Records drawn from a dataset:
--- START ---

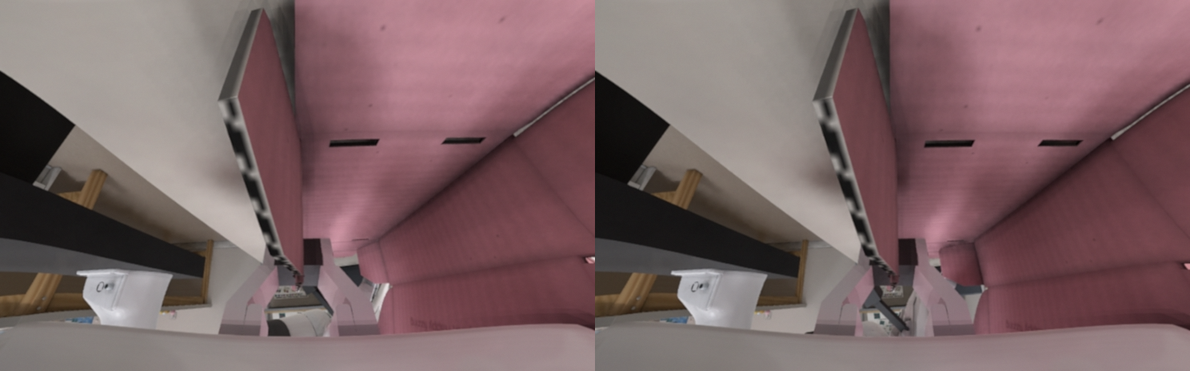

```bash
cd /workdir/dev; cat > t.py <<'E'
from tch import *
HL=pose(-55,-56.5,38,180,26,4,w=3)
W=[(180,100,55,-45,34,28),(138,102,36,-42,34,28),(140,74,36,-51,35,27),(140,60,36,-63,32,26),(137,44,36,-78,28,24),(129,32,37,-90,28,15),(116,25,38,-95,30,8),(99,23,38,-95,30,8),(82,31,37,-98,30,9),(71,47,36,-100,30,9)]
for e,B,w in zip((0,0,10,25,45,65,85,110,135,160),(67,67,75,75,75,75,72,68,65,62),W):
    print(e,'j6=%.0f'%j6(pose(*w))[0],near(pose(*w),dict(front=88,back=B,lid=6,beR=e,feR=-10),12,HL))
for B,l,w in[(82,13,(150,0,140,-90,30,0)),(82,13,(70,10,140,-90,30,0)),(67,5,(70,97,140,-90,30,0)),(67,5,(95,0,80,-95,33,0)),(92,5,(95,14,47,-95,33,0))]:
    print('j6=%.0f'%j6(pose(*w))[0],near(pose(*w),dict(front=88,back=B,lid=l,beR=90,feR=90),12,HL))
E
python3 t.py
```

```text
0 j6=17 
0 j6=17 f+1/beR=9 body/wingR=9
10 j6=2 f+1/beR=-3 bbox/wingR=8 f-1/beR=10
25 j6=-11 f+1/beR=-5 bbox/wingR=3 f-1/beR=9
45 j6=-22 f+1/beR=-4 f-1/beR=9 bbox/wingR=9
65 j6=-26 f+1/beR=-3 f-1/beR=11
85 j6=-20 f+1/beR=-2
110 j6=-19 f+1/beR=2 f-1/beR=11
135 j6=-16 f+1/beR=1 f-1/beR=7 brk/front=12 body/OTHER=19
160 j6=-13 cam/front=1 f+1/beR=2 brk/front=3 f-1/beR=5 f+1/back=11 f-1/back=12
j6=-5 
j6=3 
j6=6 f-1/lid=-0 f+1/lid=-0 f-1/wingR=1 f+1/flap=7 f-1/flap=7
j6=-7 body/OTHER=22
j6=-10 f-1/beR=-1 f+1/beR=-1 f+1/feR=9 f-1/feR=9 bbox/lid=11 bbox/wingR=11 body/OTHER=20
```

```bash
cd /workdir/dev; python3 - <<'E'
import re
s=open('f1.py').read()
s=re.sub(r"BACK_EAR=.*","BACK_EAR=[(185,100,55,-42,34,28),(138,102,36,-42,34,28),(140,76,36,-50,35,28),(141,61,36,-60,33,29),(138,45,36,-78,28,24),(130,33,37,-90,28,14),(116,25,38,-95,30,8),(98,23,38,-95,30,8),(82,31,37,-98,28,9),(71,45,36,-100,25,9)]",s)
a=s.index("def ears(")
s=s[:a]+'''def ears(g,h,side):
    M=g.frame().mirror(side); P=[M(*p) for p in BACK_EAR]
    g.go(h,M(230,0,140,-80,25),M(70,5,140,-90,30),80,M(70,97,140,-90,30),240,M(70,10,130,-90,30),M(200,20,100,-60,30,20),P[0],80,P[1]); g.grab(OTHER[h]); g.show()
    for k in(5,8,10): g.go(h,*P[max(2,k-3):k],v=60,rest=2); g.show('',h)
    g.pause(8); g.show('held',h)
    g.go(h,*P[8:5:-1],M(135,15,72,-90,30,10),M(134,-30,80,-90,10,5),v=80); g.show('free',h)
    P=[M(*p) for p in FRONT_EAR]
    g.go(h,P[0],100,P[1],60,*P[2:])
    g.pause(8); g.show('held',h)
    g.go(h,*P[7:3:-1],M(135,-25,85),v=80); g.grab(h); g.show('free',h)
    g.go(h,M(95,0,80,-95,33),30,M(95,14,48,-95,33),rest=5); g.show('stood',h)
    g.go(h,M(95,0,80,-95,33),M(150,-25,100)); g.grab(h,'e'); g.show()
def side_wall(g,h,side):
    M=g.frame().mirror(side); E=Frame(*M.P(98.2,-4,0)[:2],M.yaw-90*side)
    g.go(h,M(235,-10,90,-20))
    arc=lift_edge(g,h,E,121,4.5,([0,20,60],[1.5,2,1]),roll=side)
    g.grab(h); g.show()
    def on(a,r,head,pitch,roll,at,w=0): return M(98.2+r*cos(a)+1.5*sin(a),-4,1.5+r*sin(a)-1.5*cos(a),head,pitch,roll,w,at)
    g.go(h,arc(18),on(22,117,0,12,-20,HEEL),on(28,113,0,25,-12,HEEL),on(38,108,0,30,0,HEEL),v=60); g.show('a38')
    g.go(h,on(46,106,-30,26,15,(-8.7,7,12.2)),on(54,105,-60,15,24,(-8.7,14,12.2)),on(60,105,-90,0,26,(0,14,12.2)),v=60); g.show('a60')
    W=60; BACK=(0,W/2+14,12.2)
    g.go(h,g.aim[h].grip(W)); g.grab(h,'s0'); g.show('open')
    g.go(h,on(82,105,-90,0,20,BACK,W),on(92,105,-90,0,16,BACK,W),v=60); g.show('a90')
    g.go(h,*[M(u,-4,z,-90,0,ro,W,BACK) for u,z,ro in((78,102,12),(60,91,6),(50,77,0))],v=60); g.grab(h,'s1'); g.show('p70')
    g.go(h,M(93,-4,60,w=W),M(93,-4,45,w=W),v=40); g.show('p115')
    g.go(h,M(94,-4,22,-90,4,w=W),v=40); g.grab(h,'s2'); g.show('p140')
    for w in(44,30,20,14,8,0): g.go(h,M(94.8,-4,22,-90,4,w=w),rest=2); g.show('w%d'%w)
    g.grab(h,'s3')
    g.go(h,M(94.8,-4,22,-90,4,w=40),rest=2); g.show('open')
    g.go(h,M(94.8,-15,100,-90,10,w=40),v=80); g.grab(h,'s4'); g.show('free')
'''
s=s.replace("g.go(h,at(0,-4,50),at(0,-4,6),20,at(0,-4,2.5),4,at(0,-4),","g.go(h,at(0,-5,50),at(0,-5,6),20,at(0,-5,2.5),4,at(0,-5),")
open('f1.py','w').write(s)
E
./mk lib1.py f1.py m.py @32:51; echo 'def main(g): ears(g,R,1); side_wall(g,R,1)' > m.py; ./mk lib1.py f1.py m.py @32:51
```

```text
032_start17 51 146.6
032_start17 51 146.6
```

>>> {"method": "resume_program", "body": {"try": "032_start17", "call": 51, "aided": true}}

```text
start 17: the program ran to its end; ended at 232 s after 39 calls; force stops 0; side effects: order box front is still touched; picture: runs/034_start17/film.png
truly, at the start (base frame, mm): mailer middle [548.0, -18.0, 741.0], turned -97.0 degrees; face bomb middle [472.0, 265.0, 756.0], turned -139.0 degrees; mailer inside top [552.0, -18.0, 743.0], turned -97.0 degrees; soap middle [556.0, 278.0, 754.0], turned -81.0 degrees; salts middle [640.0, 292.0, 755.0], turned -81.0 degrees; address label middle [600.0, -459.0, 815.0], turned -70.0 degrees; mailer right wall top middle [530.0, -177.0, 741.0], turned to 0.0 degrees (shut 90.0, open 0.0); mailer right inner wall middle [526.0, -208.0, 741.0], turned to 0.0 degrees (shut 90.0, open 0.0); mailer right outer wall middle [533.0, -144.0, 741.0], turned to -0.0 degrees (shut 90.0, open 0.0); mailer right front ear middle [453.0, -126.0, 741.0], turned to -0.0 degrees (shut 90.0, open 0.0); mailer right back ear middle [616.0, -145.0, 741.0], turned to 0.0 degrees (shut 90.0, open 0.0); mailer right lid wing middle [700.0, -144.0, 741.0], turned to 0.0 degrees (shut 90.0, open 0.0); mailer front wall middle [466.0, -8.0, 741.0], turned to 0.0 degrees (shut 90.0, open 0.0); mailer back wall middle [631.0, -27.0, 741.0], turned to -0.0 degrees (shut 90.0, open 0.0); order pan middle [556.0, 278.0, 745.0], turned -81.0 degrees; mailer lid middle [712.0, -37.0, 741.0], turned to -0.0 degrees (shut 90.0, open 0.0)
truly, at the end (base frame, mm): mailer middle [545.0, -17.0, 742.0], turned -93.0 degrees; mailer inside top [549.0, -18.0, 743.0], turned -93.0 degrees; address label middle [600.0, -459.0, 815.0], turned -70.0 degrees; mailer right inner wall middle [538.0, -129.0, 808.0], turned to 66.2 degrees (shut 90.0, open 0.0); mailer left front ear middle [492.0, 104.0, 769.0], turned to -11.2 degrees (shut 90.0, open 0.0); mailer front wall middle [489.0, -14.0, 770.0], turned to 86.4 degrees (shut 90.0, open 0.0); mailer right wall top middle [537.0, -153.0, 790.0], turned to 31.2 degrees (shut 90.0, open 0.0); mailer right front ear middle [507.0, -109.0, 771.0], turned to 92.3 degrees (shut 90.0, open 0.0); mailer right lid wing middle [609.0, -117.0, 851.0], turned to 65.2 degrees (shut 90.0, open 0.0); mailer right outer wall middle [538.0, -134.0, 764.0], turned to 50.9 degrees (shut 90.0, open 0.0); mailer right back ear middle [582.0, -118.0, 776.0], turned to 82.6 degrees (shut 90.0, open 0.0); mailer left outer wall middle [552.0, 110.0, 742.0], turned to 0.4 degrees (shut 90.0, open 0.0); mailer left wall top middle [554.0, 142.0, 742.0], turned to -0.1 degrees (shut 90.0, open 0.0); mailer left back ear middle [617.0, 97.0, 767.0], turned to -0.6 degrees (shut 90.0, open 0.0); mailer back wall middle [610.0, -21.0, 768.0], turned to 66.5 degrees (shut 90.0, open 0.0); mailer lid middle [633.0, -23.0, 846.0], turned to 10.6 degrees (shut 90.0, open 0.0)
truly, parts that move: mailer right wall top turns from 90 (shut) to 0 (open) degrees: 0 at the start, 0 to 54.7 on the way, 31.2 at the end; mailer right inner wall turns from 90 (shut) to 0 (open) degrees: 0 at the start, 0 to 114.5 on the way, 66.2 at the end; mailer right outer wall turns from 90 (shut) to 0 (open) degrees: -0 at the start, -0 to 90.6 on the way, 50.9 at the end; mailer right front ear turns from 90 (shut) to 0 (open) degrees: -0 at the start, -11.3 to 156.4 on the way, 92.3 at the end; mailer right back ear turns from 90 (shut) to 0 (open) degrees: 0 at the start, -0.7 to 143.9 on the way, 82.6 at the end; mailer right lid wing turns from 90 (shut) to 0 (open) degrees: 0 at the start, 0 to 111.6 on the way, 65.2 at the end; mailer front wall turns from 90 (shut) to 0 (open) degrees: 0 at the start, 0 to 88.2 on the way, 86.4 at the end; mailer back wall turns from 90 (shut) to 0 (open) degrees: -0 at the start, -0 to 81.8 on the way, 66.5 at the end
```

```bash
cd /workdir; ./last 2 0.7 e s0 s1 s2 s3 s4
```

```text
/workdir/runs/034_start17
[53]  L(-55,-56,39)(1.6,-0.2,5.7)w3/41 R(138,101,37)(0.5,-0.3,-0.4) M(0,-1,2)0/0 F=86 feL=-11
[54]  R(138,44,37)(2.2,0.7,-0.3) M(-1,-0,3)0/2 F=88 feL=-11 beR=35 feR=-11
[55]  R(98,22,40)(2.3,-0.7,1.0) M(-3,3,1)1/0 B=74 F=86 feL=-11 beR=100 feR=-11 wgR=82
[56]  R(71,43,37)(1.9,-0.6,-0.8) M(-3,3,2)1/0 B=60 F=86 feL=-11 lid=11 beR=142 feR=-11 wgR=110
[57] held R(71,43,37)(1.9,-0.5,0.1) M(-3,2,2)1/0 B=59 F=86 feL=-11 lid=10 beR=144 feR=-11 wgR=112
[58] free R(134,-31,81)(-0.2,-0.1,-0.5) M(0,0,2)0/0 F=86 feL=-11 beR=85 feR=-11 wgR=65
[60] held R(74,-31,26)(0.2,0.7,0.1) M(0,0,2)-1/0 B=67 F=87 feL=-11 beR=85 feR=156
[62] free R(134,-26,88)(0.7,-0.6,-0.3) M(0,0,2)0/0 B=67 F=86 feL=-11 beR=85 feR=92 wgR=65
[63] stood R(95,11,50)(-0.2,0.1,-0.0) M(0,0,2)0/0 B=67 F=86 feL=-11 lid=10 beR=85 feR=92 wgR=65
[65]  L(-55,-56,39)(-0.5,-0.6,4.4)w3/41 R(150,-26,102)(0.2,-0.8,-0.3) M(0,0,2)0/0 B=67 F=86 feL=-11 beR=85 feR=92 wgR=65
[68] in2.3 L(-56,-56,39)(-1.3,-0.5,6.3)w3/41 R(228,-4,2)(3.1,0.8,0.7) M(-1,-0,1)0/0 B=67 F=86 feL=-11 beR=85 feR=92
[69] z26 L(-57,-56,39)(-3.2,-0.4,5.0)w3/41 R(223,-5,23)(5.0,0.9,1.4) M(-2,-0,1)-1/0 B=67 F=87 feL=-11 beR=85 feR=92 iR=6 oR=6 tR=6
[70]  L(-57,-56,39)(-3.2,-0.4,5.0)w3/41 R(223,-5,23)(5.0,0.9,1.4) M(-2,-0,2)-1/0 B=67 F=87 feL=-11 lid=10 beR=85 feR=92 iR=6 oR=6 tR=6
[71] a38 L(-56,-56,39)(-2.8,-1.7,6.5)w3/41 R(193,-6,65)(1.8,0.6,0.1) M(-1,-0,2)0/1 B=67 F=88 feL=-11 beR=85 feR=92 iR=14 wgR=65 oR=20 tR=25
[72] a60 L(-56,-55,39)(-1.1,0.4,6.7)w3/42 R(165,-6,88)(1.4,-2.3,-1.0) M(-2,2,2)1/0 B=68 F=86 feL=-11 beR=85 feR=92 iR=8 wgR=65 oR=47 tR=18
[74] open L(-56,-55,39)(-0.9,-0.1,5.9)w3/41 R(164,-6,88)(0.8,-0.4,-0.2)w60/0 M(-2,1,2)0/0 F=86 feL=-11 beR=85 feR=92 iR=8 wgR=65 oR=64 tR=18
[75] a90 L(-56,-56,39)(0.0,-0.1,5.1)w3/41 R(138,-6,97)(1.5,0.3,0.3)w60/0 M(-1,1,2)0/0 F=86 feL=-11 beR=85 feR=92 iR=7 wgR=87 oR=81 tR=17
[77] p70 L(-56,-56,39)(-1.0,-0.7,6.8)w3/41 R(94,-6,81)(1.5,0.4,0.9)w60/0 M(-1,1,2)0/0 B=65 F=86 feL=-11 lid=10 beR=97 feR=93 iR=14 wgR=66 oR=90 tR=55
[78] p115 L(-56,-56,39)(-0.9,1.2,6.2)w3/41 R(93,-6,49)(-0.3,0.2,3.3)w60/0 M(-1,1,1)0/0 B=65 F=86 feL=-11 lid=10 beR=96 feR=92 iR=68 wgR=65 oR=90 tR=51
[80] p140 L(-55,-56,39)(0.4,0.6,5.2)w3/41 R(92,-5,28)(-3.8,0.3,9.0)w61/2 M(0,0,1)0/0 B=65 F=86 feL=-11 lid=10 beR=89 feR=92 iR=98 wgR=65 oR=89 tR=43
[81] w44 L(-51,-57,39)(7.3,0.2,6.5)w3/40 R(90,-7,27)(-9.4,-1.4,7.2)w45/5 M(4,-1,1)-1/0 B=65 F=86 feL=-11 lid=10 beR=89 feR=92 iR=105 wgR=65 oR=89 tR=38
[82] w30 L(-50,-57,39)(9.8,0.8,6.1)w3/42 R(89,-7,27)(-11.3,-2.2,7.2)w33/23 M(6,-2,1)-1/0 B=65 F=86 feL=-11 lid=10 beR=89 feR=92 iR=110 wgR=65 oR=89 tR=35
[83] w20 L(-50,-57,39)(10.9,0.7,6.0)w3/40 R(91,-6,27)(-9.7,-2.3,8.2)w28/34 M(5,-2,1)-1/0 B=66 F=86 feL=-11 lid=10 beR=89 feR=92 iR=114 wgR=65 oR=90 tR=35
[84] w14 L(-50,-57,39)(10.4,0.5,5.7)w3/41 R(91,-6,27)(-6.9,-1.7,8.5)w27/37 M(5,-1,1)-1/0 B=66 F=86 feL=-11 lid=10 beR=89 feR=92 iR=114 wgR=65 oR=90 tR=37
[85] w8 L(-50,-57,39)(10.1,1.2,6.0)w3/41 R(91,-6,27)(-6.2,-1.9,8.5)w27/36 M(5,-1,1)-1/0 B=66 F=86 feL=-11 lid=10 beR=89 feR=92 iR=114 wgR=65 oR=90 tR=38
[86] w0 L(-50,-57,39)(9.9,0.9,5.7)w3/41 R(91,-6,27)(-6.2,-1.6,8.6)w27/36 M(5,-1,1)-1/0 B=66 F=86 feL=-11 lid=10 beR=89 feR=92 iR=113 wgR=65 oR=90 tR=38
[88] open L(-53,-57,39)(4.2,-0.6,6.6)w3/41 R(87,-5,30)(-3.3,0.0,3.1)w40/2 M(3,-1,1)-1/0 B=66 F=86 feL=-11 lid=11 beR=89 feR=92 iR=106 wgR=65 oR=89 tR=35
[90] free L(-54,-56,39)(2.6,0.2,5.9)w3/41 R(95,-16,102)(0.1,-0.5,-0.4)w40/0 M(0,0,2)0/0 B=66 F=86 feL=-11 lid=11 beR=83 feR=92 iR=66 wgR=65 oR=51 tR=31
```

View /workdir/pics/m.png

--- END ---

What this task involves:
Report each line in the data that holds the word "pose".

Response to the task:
HL=pose(-55,-56.5,38,180,26,4,w=3)
    print(e,'j6=%.0f'%j6(pose(*w))[0],near(pose(*w),dict(front=88,back=B,lid=6,beR=e,feR=-10),12,HL))
    print('j6=%.0f'%j6(pose(*w))[0],near(pose(*w),dict(front=88,back=B,lid=l,beR=90,feR=90),12,HL))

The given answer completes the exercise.